Morning Sunshine Beginner Yoga Poses

The morning sunshine is known to brighten the day. One way to harness this energy and start your day off right is through practicing beginner yoga poses. Sun Salutation, or Surya Namaskar, is the most

Written by: Peter Lawson

Published on: February 18, 2026

The morning sunshine is known to brighten the day. One way to harness this energy and start your day off right is through practicing beginner yoga poses.

Sun Salutation, or Surya Namaskar, is the most popular sequence of yoga poses specially designed to greet the sunrise and keep the energy flowing throughout your body the entire day. It is an excellent warm-up routine before starting the main yoga session. This sequence involves 12 yoga poses, and each posture is linked with breathing in and breathing out. Sun Salutation not only improves your mental and physical wellbeing but also keeps your mind calm and stress-free.

For beginners, let’s break down some of the primary poses featured in a Sun Salutation sequence. Remember, before you start, clear your yoga space, ensure you have a comfortable yoga mat, and you are wearing flexible clothing.

1. Mountain Pose (Tadasana)

Start this beginner yoga flow with the Mountain Pose, which helps in improving posture, stability, and concentration. Stand tall on your mat, keeping your feet hip-width apart. Keep your hands by your side with the palms facing forward. Align your neck with your spine and look straight. Relax your body and breathe.

2. Raised Arms Pose (Urdhva Hastasana)

From the Mountain Pose, breathe in and raise both your arms above your head and look towards the sky.

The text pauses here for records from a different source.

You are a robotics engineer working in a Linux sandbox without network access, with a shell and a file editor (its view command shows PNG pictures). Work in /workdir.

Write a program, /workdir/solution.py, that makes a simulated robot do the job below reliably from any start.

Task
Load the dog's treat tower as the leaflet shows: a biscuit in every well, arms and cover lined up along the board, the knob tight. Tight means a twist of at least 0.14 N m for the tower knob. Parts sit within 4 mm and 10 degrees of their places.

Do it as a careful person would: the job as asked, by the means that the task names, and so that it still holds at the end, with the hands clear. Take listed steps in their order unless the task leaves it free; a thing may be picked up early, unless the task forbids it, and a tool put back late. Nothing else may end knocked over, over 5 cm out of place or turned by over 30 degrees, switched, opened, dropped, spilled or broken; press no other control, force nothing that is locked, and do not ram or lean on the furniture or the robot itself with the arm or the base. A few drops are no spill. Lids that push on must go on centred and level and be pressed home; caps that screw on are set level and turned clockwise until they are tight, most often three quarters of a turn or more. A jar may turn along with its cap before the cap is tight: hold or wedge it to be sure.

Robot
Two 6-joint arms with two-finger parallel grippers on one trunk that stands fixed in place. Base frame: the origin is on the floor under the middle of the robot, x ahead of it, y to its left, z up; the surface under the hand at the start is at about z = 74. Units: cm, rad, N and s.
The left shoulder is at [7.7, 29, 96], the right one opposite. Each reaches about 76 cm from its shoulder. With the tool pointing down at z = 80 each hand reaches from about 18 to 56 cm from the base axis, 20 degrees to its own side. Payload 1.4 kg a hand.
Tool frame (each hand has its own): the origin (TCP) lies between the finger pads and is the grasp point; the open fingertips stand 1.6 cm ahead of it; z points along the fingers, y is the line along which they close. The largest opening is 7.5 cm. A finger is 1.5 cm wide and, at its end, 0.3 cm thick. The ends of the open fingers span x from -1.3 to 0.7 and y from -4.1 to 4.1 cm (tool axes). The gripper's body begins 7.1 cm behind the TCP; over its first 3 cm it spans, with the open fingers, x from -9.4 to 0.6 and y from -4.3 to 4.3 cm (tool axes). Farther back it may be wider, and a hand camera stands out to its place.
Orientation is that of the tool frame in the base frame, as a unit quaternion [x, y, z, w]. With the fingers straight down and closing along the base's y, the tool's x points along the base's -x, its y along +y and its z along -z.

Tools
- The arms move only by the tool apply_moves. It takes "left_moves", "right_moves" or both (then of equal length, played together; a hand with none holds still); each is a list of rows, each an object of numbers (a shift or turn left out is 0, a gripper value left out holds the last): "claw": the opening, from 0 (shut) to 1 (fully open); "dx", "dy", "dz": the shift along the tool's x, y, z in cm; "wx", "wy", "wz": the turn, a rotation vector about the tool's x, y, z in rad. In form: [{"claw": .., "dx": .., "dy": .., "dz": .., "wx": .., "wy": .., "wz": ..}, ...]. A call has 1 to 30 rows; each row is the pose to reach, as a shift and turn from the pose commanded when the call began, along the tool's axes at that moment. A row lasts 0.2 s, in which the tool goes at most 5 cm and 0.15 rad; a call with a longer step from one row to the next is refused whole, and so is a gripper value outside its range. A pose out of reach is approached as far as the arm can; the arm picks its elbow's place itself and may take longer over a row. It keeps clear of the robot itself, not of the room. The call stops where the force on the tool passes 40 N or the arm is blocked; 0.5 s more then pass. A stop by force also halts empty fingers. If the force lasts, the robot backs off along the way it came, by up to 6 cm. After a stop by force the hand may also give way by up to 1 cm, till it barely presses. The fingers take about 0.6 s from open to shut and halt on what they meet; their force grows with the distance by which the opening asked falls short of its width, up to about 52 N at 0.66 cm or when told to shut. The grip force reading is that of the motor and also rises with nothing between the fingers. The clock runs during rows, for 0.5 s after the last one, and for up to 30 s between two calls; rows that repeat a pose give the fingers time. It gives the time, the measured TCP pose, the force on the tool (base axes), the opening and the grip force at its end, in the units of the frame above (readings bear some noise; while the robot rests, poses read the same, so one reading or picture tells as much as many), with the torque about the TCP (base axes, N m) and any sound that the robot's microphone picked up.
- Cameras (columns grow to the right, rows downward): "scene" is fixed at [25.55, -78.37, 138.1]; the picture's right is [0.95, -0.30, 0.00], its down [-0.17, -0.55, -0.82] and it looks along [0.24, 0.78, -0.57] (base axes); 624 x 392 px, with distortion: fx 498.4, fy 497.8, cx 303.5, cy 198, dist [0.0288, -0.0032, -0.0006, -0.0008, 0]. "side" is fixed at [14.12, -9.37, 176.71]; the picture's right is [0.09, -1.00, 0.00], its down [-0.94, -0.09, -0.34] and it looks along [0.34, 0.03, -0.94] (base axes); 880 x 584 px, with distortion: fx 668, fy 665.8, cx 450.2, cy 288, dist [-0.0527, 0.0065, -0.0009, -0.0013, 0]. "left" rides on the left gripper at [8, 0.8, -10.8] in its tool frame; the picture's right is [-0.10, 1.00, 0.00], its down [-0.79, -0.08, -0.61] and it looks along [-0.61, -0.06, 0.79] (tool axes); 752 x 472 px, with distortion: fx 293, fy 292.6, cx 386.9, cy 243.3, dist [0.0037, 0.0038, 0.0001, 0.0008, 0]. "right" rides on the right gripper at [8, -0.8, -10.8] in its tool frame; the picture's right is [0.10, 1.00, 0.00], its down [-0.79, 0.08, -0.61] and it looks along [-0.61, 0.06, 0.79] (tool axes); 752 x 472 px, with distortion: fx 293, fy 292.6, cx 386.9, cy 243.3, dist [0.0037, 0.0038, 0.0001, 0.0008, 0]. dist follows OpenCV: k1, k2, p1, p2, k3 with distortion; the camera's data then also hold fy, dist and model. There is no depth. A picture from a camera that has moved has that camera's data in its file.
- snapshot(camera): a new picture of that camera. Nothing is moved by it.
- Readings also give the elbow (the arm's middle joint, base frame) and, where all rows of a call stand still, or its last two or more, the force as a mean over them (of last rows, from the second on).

Allow your body to feel a gentle stretch from your heels up along your spine and all the way to your fingertips.

3. Forward Fold (Uttanasana)

Take a deep breath, and as you exhale, bend at your waist and draw your chest towards your thighs into a Forward Fold. With every exhale, try to deepen the bend and bring your hands closer to your feet. This pose helps in stretching the hamstring and calves while revitalizing the nervous system.

4. Halfway Lift (Ardha Uttanasana)

Inhale and raise your upper body till it’s parallel to the floor. Align your shoulders and your back straight, creating a flat back. This pose improves digestion and strengthens your spine.

5. Plank Pose (Phalakasana)

Exhale and step back into a Plank Pose, almost similar to a push-up position. Your body should form a straight line from your head to your heels. Suck your belly in, engage your core, and look a few inches in front of your hands. This pose strengthens your arms, shoulders, and core while improving your balance.

6. Knees, Chest, and Chin (Ashtanga Namaskar)

Inhale and drop your knees to the floor, then exhale and lower your chest and chin. Keep your hips lifted and elbows close to your side. This pose stretches the back and neck, while strengthening the arms and shoulders.

7. Cobra Pose (Bhujangasana)

Keep your hands by your chest, inhale deeply and gently lift your upper body into Cobra Pose. Make sure to relax your shoulders & keep them away from your ears. Arch your back, lift your heart and look upwards. This pose dramatically improves posture and flexibility in your spine, while opening up the lungs to improve breathing.

8. Downward-Facing Dog (Adho Mukha Svanasana)

Exhale and lift your hips, pushing your body back into the Downward-Facing Dog. Your palms are pressed onto the mat, and your body forms an inverted V shape. This pose stretches your entire body, strengthens your arms and legs, and improves circulation.

From here, you rinse and repeat from the Forward Fold to the Downward Dog, before ending your sequence back in the Mountain Pose. This loop is often done multiple times in a row to build heat and warm up the body.

Remember, it’s vital to focus on your breath as your movement guide, ensuring each pose flows into the next on an inhale or an exhale. It’s better to do fewer sequences with correct form and mindful breath than to push for more sequences.

Beyond the Sun Salutation, there are more beginner poses to explore.

9. Child’s Pose (Balasana)

Sit back onto your heels, spread your knees wide, and lean forward, extending your arms in front of you on the mat. Rest your forehead on the mat. This pose relaxes and calms the mind and body, and gently stretches the hips and thighs.

10. Tree Pose (Vrikshasana)

This pose helps improve balance and focus. Stand tall, shift your weight onto one leg, then slowly bring your opposite foot to rest on your inner thigh or calf. Extend your hands above your head, palms together. Repeat the pose on the other leg.

11. Warrior I and II (Virabhadrasana I & II)

These poses build strength, flexibility, and concentration. From a standing position, step one foot back, bend your front knee and extend your hands above your head (Warrior I) or out to your sides (Warrior II).

This comprehensive list of beginner yoga poses is designed to help new practitioners welcome the sun and their day ahead. Remember, each pose is about balance—between your body and mind, and between structure and flexibility. Becoming comfortable with these poses will both adjust your body to morning yoga practice and provide a strong foundation for future poses and sequences. Now enjoy your yoga under the morning sunshine and have an energetic start to your day.